Free COOH-tethered layered Co(ii) framework and flexible composite as a size-reliant, tandem and robust catalyst for mild and scalable synthesis of bioactive molecules

Abstract

Pore-functionalization in metal–organic frameworks (MOFs) through the immobilization of free carboxylic sites offers a promising strategy for designing high-performance materials with potential applications, including selective and benign chemical transformations. However, this feat is tricky because of their extreme tendency to coordinate with the concerned metal ions. Herein, we developed a layer-stacked and thermo-chemically stable two-dimensional MOF, encompassing flanked carboxylic acid and [Co₂(COO)₄] unit-decked porous channel, using a mixed-ligand approach. The guest-free structure serves as a one-of-a-kind superior heterogeneous catalyst for tricomponent Knoevenagel–Michael condensation, yielding a multitude of 2-amino-3-cyano-4H-pyrans with low catalyst loading, short duration and mild temperature compared to the majority of reported materials.

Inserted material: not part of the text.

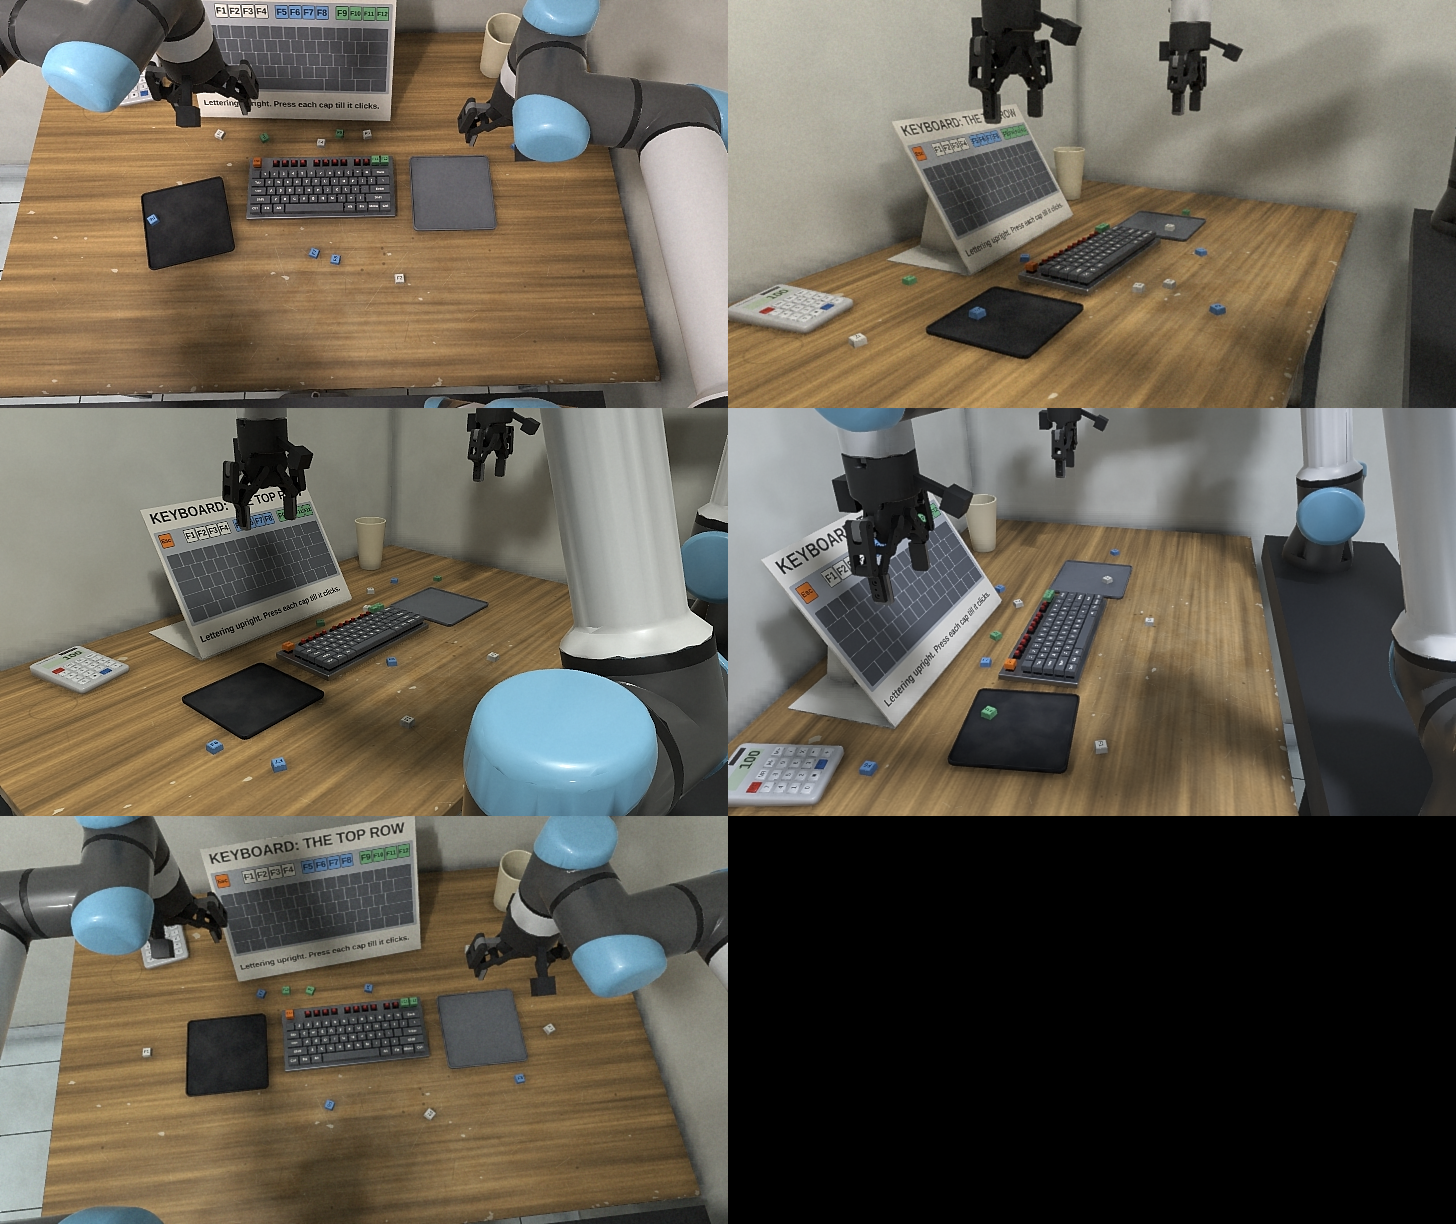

The role of Lewis and Brønsted acidic sites in the MOF catalyst is comprehensively supported by control experiments, analyte-induced emission articulation, inferior activity of a task-specific site-truncated iso-skeletal framework, and density-functional theory results. Importantly, the MOF demonstrated the first-ever deacetalization multi-component reaction (MCR) with admirable and recyclable conversion under relatively green conditions. Besides covering twenty-two electronically diverse substrates, the MOF can synthesize nine bioactive pyrans with excellent yield and gram scale. Notably, fifteen 4H-pyrans are first-time characterized in their purest forms via X-ray crystallography besides other spectro-analytical studies. Larger-sized substrates failed to diffuse inside MOF's micropores and illustrate unprecedented molecular-dimension-mediated MCR. The in situ-grafted MOF inside melamine-foam (MF) yielded a reconfigurable composite that promotes this one-pot reaction with similar activity and reusability to that of the sole MOF and demarcates a paradigm shift toward cutting-edge sustainable catalysis over a practical platform.